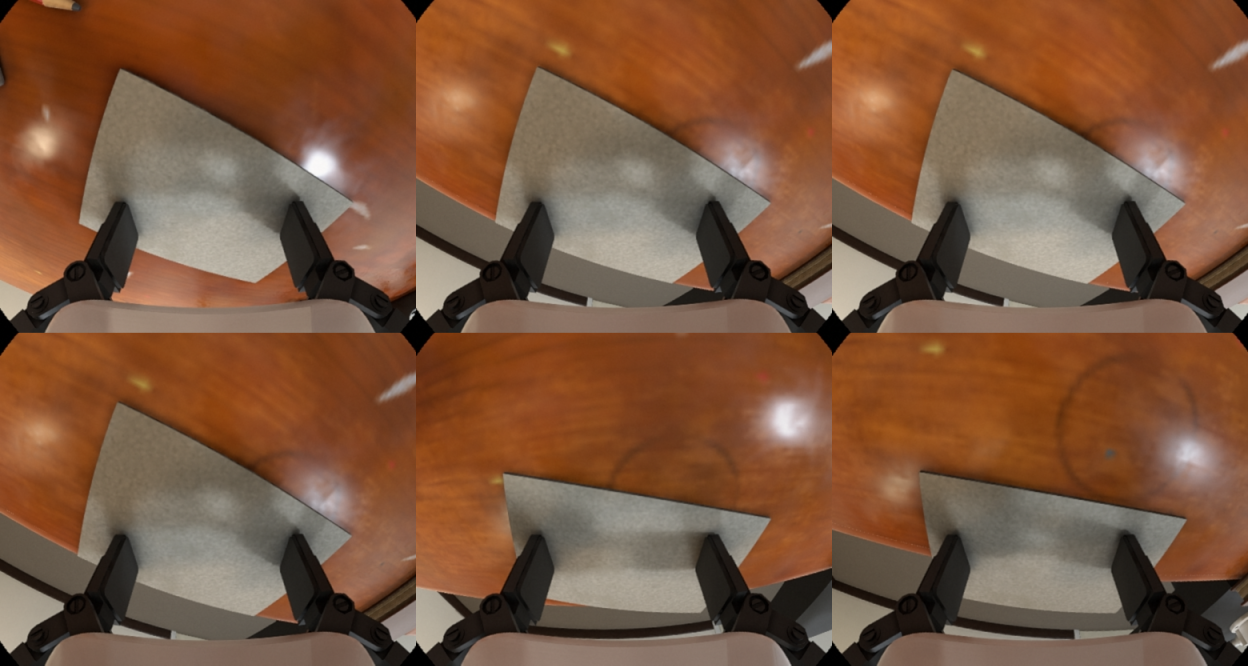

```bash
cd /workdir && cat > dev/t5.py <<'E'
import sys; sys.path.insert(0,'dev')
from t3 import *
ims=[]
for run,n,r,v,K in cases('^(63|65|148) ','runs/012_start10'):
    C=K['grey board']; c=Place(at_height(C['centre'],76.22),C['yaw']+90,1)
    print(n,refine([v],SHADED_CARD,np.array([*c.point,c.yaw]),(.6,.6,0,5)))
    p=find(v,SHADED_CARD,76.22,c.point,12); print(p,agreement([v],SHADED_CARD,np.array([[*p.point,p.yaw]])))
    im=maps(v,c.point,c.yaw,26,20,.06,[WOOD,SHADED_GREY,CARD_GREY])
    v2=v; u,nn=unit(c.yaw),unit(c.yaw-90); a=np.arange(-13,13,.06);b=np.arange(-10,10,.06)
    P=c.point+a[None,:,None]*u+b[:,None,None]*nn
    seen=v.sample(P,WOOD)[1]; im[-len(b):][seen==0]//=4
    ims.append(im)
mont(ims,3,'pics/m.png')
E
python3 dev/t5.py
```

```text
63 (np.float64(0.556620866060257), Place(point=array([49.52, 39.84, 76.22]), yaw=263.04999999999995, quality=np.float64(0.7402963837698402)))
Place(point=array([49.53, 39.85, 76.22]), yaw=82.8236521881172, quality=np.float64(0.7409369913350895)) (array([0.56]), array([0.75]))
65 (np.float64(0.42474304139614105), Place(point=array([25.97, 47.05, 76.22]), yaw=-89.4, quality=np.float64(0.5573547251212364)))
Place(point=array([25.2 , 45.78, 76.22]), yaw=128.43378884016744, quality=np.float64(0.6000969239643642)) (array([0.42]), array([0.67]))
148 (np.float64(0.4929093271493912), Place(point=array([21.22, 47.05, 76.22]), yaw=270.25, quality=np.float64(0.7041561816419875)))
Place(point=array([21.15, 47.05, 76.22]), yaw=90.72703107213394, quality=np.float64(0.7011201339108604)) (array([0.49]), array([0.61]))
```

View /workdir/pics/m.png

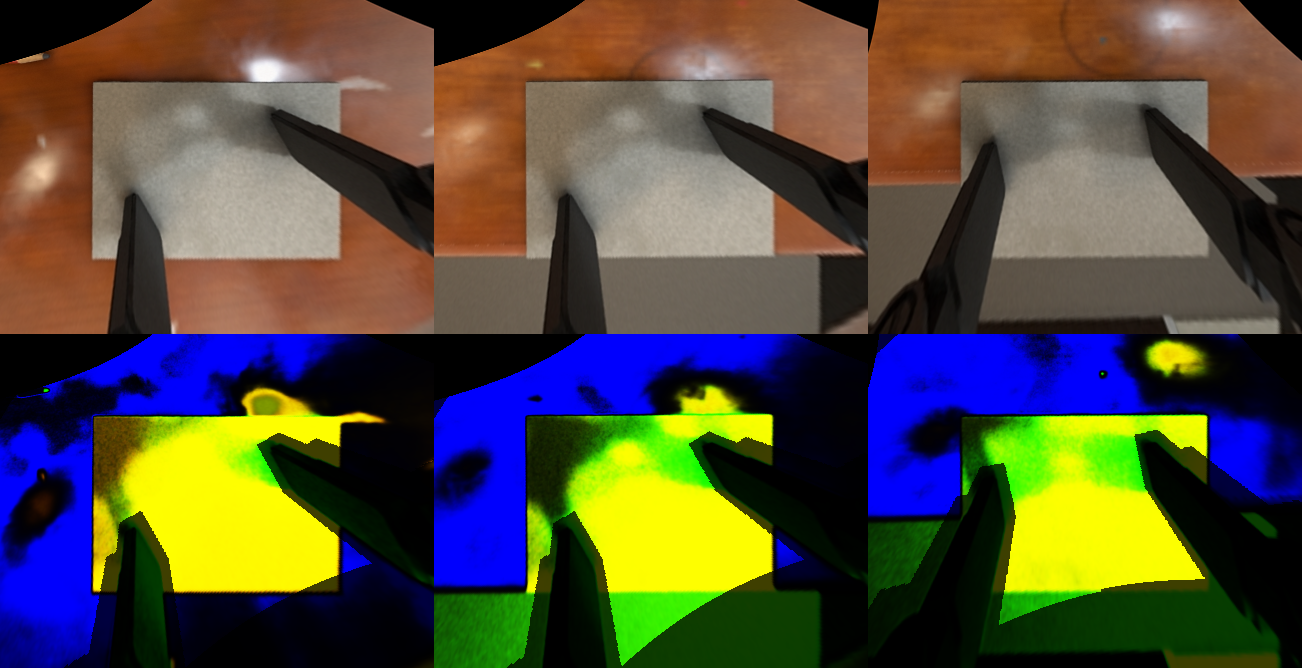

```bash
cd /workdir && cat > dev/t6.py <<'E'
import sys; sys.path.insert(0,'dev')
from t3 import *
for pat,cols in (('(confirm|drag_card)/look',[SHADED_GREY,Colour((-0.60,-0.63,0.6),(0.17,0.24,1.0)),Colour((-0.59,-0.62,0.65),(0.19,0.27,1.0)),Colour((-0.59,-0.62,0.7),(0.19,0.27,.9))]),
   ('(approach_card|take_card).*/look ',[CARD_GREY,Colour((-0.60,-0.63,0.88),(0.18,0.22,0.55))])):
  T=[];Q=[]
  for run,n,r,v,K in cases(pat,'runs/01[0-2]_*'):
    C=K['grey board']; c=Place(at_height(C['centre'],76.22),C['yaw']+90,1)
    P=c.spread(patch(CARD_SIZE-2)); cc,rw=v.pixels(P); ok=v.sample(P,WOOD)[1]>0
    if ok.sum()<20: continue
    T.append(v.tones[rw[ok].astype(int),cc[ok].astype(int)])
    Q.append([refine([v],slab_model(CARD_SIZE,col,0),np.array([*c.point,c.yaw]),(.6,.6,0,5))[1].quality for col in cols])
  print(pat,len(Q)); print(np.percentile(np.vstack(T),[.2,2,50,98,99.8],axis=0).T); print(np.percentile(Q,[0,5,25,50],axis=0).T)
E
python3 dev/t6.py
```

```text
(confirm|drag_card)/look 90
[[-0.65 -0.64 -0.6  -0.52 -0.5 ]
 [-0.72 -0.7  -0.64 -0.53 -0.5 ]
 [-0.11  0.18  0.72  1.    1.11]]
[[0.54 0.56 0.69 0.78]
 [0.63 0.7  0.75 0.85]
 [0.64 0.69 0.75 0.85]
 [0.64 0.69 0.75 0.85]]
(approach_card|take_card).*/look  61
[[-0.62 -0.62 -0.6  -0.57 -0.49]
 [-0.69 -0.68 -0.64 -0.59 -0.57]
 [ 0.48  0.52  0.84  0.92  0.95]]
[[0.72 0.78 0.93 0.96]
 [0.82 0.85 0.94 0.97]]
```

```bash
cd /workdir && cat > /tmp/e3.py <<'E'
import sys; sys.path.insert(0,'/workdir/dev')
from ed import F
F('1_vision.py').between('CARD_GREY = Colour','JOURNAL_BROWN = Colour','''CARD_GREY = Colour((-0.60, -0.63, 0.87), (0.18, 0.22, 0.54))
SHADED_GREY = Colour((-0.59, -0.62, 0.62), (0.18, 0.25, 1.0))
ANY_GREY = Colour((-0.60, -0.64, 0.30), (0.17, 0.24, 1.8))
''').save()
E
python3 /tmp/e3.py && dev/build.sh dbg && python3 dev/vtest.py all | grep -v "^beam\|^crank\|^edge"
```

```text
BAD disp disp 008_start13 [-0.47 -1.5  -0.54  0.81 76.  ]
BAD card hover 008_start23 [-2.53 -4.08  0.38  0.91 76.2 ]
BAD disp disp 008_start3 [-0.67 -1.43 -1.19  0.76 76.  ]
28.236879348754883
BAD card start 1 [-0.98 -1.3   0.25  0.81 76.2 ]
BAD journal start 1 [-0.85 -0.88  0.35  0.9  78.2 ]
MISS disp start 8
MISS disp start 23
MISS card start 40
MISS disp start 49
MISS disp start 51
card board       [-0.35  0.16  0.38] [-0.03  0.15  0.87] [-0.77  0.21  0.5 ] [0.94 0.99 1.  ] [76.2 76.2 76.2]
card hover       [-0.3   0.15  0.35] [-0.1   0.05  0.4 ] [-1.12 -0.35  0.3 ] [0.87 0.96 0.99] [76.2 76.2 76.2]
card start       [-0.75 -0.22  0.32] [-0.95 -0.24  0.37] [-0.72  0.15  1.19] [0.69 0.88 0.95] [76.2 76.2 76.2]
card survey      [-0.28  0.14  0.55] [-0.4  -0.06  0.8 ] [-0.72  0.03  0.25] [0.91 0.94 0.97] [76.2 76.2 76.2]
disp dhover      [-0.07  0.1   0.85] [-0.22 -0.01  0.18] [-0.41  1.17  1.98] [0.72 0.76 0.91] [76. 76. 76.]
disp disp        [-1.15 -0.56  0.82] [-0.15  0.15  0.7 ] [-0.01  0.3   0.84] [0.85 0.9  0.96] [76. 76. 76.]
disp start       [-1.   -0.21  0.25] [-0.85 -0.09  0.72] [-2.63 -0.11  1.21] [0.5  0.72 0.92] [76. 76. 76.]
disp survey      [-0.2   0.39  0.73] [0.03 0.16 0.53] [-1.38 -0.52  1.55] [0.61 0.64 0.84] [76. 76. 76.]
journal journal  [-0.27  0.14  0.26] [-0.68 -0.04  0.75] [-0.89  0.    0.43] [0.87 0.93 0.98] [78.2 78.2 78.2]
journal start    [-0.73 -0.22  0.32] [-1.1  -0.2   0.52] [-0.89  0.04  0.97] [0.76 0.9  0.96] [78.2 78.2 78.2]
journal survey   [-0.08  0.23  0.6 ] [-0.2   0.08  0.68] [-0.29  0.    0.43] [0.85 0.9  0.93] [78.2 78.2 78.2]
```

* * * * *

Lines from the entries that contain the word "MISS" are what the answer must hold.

MISS disp start 8
MISS disp start 23
MISS card start 40
MISS disp start 49
MISS disp start 51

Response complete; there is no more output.